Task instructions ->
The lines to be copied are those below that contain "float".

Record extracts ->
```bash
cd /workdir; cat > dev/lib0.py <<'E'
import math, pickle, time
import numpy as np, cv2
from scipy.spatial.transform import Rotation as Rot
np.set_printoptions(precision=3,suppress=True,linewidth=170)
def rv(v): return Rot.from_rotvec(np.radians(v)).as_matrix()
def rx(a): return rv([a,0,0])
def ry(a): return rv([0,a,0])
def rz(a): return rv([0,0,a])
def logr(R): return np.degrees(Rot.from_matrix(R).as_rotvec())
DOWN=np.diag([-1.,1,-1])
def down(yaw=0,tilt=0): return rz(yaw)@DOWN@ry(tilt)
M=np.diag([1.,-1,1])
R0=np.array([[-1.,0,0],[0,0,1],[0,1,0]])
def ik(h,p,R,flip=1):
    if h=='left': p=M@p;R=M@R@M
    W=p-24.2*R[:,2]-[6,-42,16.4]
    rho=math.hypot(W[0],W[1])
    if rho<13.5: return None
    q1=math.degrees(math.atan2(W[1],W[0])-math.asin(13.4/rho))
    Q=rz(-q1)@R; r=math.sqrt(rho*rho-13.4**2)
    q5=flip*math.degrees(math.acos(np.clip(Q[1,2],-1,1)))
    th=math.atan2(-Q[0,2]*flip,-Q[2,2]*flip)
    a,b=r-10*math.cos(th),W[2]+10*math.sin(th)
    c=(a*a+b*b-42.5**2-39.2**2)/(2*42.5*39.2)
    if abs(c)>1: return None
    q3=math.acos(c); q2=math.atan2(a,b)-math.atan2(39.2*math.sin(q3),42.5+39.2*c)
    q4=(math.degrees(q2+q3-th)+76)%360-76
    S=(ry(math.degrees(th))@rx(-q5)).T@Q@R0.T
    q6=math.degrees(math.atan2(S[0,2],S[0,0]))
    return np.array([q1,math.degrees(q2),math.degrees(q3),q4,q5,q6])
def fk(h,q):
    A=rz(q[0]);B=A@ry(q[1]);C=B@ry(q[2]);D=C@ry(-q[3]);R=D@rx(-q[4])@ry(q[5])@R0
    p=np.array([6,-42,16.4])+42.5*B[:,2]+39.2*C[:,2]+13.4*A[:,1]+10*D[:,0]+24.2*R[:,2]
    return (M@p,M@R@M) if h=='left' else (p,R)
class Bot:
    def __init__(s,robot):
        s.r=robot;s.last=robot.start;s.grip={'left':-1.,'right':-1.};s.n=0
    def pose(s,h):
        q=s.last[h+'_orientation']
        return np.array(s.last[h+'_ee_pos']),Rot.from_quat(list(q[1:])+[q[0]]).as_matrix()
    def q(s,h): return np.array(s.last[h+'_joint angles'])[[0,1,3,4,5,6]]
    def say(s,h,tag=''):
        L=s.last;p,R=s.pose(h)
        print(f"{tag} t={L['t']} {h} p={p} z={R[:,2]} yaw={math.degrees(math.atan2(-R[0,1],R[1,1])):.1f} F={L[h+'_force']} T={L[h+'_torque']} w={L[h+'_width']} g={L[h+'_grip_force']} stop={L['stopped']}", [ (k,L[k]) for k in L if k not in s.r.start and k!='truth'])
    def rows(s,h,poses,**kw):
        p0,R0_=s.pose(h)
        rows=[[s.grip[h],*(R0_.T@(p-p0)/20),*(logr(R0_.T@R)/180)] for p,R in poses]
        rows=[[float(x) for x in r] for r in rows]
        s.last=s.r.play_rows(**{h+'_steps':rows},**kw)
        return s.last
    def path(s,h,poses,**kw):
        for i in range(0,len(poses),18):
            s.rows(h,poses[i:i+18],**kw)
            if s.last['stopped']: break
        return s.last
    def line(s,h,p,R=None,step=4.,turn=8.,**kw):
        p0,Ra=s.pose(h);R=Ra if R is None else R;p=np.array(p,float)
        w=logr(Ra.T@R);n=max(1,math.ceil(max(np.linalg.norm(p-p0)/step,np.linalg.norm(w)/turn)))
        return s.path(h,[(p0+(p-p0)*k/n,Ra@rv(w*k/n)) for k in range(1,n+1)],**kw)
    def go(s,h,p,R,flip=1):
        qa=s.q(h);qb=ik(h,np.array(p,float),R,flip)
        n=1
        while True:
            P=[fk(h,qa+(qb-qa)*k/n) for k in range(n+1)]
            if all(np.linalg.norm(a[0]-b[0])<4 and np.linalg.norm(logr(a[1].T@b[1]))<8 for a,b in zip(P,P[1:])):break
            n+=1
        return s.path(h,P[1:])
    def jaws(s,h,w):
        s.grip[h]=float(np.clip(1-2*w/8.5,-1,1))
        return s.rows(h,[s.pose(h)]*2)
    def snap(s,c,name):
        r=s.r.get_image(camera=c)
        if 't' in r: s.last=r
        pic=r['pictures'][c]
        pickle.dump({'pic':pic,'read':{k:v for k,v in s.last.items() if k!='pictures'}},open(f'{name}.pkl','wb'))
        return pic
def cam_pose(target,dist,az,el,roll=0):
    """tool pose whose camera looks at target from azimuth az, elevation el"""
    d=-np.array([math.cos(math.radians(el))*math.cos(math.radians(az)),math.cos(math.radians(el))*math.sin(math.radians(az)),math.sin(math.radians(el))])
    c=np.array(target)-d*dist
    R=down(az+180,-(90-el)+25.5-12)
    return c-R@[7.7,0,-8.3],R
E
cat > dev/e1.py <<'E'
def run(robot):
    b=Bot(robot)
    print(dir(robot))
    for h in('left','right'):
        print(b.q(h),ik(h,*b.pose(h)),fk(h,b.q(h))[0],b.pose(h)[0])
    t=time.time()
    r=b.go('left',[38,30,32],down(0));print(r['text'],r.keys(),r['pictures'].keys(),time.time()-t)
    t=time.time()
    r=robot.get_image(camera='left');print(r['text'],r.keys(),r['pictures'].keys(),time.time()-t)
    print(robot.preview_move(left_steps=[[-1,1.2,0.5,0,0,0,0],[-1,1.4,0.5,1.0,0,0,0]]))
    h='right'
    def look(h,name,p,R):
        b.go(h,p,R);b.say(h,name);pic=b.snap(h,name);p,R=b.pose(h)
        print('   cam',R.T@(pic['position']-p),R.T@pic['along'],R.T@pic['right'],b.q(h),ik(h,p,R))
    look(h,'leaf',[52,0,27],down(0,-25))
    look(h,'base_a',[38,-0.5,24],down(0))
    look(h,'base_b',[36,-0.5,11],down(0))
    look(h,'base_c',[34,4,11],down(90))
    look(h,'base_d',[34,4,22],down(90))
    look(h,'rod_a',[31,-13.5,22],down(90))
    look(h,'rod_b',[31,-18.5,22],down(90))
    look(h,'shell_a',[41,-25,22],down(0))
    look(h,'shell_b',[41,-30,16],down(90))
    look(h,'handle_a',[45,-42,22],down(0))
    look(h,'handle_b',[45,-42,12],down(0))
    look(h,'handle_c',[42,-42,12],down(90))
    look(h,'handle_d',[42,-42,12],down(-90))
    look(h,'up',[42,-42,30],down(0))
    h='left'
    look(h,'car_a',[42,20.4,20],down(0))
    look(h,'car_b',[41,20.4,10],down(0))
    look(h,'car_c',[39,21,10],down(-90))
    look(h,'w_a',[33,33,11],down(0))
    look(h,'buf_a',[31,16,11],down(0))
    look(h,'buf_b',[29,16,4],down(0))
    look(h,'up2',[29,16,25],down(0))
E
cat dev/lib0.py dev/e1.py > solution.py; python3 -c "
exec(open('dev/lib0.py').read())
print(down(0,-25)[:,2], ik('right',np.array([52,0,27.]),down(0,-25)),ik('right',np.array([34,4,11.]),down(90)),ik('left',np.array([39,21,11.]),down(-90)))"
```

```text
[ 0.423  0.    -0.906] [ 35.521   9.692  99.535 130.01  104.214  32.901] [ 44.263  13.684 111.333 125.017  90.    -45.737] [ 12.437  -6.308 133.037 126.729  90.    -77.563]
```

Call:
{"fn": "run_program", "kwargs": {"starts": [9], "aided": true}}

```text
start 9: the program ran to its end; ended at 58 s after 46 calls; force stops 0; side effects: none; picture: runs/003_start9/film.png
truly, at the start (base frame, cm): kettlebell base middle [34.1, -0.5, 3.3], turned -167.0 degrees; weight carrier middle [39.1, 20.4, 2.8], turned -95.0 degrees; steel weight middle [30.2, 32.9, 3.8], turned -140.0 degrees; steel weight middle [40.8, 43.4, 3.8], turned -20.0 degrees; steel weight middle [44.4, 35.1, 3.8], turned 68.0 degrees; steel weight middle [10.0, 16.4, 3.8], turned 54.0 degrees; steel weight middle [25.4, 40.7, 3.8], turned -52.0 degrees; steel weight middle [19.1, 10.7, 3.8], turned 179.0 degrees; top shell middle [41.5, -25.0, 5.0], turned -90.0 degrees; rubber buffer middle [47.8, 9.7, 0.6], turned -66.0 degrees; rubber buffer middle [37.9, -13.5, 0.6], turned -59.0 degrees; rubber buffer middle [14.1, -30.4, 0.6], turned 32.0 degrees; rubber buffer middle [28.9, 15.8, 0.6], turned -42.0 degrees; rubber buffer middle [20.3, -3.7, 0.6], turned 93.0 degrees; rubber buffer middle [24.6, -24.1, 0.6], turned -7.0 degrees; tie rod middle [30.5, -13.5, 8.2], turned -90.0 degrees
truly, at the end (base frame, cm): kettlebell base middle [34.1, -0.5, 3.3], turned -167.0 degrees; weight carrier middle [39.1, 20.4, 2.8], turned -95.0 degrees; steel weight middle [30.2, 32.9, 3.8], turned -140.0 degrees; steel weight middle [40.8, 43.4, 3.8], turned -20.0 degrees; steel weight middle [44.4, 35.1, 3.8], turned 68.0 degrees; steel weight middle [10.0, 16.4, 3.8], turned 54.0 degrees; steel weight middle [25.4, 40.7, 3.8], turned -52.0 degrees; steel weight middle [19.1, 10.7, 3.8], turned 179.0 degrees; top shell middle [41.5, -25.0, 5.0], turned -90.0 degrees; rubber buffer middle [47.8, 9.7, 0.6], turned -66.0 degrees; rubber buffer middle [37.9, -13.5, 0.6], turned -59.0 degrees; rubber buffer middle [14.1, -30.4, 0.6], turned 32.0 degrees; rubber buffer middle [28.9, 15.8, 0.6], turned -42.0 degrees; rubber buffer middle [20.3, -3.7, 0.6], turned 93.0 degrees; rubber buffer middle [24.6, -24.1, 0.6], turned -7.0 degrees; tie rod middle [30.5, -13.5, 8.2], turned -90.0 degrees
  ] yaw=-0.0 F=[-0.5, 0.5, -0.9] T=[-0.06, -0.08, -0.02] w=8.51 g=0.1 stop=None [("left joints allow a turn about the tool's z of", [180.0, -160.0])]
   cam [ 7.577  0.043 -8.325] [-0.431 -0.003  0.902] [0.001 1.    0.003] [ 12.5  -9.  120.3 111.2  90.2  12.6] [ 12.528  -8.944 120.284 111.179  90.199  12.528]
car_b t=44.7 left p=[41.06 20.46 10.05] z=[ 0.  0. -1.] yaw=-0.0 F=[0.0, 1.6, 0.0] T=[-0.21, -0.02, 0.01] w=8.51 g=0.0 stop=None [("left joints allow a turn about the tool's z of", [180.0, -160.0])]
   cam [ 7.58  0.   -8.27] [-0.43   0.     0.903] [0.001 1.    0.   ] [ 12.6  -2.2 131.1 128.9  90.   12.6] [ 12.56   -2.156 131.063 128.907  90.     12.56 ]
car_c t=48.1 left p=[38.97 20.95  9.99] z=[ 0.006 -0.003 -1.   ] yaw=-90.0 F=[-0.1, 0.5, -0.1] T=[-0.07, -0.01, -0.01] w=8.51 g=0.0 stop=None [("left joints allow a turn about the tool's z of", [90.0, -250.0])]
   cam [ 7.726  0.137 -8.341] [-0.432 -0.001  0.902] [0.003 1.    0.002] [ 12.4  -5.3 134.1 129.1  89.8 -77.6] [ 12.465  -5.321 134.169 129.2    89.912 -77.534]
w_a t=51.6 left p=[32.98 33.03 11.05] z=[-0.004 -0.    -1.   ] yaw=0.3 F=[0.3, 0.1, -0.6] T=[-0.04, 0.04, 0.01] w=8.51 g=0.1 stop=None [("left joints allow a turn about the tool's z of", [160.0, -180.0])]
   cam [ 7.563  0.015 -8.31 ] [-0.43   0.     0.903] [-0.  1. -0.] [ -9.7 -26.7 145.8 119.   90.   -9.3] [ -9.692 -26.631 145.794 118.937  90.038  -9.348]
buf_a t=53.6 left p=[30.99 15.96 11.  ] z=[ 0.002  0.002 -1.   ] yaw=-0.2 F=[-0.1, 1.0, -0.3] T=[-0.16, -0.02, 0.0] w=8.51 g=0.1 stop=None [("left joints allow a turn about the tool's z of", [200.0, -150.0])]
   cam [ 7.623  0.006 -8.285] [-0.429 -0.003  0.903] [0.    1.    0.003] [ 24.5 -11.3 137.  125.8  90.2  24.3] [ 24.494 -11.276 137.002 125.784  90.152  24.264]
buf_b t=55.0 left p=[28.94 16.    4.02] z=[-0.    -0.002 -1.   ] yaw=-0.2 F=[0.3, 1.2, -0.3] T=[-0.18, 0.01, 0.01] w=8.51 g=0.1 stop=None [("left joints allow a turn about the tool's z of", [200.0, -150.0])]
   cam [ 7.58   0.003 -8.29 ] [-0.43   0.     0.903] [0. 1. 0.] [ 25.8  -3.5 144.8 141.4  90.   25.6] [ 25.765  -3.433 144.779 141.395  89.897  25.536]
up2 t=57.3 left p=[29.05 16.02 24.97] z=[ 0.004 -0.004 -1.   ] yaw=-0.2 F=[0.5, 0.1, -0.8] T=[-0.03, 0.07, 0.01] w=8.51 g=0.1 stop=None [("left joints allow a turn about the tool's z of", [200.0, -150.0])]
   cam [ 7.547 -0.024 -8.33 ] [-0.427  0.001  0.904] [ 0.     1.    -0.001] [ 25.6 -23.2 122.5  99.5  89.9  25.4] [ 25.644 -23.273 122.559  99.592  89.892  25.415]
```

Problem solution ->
        rows=[[float(x) for x in r] for r in rows]
        p0,Ra=s.pose(h);R=Ra if R is None else R;p=np.array(p,float)
        qa=s.q(h);qb=ik(h,np.array(p,float),R,flip)
        s.grip[h]=float(np.clip(1-2*w/8.5,-1,1))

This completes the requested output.